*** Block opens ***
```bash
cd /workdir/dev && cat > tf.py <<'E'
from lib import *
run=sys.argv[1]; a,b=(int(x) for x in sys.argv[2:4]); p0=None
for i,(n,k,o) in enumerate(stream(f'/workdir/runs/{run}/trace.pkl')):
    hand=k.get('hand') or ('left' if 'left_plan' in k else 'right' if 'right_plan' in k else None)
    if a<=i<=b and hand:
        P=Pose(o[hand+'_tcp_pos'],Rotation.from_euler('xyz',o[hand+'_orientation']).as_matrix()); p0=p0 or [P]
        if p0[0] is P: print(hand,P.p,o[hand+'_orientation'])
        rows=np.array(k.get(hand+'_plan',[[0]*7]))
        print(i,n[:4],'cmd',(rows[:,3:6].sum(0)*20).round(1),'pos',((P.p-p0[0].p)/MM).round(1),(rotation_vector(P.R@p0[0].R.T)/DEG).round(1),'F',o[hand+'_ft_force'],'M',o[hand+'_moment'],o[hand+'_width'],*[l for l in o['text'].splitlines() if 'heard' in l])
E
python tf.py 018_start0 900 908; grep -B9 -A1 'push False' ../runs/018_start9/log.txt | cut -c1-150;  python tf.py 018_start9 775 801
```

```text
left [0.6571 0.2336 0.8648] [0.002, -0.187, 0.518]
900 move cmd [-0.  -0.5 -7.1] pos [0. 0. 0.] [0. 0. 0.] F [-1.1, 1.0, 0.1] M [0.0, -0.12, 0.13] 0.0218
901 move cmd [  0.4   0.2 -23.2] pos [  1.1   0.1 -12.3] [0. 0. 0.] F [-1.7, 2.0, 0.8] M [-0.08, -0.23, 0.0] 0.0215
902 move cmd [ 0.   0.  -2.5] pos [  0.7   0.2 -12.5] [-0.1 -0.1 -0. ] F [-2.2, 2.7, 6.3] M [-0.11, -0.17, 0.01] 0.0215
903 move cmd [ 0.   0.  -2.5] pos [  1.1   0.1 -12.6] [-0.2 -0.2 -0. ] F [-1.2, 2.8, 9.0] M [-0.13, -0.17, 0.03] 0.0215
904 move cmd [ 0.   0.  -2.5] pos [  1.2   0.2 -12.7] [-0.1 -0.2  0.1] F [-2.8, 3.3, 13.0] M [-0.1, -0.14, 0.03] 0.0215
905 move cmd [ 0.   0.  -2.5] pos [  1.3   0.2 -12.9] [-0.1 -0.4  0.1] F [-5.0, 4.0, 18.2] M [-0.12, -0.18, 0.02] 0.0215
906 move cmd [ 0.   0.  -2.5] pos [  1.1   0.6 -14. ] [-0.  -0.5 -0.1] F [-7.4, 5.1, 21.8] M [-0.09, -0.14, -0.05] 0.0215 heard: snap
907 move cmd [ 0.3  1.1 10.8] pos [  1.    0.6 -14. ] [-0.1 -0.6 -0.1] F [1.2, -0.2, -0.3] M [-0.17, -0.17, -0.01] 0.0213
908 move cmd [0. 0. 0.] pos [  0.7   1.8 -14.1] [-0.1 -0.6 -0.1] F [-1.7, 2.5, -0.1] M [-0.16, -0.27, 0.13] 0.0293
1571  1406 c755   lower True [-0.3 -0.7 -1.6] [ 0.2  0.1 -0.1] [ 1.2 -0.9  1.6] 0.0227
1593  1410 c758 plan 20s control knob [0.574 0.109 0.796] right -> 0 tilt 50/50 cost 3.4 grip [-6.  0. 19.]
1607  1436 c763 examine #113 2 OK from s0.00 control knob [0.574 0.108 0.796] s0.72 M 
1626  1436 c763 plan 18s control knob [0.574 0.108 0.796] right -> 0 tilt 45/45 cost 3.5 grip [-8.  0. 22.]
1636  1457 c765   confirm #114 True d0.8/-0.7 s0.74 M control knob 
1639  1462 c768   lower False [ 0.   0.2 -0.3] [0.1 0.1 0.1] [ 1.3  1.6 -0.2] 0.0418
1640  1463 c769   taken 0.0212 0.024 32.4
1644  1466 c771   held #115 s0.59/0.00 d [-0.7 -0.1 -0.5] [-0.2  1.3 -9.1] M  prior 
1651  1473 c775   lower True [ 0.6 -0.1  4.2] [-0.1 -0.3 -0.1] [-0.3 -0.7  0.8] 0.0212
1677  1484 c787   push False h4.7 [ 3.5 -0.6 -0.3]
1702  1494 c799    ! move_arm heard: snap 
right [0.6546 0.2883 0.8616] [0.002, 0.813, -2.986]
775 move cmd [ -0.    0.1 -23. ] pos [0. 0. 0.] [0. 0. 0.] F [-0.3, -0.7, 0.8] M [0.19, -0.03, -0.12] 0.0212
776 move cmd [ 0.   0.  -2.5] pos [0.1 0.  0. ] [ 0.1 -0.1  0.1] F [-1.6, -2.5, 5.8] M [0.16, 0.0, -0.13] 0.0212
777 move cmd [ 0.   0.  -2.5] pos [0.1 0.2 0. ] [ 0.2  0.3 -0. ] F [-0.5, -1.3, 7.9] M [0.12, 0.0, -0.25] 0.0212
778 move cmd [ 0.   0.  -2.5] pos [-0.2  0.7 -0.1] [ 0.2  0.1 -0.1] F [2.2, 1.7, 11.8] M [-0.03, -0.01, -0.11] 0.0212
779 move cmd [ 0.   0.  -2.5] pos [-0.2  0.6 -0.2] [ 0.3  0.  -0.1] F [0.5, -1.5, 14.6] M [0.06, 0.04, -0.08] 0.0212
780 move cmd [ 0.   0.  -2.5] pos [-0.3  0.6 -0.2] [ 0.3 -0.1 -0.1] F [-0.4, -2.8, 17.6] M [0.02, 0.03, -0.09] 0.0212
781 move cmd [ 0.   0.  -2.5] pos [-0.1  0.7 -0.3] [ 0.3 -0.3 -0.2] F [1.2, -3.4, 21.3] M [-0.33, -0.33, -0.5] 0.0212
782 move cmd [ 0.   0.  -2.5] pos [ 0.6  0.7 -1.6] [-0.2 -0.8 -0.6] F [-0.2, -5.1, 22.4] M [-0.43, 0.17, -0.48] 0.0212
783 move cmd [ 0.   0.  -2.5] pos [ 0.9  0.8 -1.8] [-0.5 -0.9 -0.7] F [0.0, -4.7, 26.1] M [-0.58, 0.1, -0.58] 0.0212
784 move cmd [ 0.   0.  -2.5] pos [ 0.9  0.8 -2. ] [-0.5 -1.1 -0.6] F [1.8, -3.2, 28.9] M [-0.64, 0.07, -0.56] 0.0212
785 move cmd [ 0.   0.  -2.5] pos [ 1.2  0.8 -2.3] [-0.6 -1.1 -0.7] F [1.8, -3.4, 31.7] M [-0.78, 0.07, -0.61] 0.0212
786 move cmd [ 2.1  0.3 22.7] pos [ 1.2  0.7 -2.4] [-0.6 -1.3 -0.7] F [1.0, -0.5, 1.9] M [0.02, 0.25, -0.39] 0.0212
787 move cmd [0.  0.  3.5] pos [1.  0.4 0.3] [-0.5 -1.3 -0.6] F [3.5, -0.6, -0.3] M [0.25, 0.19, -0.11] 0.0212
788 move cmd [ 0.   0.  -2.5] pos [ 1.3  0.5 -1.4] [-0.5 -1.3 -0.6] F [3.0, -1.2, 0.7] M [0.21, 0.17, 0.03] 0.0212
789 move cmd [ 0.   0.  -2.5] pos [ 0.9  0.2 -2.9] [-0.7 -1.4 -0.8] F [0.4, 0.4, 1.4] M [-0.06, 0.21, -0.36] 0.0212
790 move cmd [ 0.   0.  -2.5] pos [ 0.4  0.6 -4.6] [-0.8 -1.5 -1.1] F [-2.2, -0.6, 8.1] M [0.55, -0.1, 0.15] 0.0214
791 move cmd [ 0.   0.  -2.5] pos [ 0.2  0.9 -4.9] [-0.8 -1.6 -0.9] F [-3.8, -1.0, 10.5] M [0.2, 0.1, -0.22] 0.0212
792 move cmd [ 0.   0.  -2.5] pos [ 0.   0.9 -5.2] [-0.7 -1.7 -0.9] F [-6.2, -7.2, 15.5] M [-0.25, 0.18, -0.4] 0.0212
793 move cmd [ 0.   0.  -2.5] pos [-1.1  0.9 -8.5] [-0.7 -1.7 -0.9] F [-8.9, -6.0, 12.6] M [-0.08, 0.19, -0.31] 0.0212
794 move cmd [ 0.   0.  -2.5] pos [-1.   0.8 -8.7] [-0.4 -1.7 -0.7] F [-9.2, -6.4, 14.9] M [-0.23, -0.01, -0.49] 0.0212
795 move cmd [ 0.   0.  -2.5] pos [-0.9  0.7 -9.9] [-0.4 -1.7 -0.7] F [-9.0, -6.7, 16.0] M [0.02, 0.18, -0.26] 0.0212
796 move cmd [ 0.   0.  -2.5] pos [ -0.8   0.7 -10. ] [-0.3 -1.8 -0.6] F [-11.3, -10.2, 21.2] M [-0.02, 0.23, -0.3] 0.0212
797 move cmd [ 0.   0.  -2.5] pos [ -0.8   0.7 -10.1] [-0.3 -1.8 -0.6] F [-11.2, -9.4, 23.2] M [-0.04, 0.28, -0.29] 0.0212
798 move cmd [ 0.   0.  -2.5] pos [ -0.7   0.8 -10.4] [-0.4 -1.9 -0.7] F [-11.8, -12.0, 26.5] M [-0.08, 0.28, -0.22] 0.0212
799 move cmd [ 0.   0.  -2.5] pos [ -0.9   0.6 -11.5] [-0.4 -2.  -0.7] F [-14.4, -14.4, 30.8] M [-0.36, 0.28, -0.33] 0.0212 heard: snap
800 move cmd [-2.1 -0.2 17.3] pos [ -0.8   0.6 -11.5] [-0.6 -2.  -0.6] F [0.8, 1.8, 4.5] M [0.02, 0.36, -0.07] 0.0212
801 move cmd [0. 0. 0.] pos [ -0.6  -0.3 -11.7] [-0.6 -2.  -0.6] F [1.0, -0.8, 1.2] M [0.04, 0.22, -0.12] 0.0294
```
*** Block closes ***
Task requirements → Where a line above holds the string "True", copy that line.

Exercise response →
1571  1406 c755   lower True [-0.3 -0.7 -1.6] [ 0.2  0.1 -0.1] [ 1.2 -0.9  1.6] 0.0227
1636  1457 c765   confirm #114 True d0.8/-0.7 s0.74 M control knob 
1651  1473 c775   lower True [ 0.6 -0.1  4.2] [-0.1 -0.3 -0.1] [-0.3 -0.7  0.8] 0.0212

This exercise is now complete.